Testing of isolates by sentinel laboratories
Identification of isolates by the sentinel laboratories was as detailed previously.57 Susceptibility testing at these laboratories was carried out using the BSAC standardized disc testing method.2 All tests were performed using Iso-Sensitest Agar from Oxoid (Basingstoke, UK). Antibiotic discs (Oxoid) were distributed by sponsors for use in two of the studies;6,7 the laboratories own discs were used in the Pseudomonas survey5 and may have varied in age and source. The antibiotics tested varied with the species and survey, and are detailed in the Results. The analysis presented here was performed using the updated zone breakpoints now advocated by the Society.3 In a few cases, these differ from those originally published2 or used in the surveys themselves.57 Each survey incorporated a quality control exercise whereby reference strains were tested by the participating centres, which only commenced testing their own isolates once they had obtained the anticipated results for these control organisms.
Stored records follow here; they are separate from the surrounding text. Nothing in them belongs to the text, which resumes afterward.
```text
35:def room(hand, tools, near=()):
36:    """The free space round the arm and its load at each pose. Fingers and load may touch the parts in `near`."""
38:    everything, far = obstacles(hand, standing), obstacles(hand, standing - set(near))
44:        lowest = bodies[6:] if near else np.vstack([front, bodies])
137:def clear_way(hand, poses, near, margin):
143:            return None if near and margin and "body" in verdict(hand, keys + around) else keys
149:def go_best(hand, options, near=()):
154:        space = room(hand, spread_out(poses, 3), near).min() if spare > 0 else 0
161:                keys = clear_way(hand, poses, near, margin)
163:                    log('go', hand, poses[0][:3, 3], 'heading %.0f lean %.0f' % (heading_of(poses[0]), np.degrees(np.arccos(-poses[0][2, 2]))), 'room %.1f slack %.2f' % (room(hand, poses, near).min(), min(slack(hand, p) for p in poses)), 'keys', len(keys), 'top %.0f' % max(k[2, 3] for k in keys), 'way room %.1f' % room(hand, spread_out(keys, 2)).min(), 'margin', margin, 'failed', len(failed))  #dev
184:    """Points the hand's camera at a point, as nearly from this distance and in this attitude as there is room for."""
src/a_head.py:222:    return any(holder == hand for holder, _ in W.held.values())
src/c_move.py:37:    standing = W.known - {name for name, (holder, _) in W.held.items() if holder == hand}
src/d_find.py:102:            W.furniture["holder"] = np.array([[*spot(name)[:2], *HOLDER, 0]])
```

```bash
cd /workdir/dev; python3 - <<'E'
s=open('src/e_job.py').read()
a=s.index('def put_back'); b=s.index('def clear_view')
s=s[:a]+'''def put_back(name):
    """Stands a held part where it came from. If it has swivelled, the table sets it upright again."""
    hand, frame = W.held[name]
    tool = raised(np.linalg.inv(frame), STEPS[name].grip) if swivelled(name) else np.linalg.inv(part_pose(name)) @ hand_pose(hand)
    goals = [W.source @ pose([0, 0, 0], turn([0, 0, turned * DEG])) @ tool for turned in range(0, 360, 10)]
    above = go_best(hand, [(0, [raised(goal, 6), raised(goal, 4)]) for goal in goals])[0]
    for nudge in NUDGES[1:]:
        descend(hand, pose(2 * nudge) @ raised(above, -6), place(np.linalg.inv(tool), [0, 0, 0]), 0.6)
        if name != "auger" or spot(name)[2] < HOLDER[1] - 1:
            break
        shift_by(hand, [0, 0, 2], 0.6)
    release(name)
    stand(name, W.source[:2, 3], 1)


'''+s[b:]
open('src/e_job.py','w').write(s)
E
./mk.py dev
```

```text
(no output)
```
Testing at the reference laboratory
All isolates collected into the ARMRL had their identifications confirmed. Enterobacteriaceae were spotted on to Chromogenic UTI Medium (Oxoid), and those giving anomalous colour reactions for the reported species were re-identified using API 20E strips (bioMérieux, Basingstoke, UK). Non-fermenters were screened for production of pyocyanin on Pseudomonas P Agar (Oxoid) and for oxidase; those giving positive reactions were accepted as P. aeruginosa; those giving negative reactions in either test were examined using API 20NE strips. Enterococci were re-identified by PCR of ddI genes.8,9 Staphylococcal identifications were confirmed by colony morphology and coagulase reactions seen upon addition of culture to tubes of citrated plasma.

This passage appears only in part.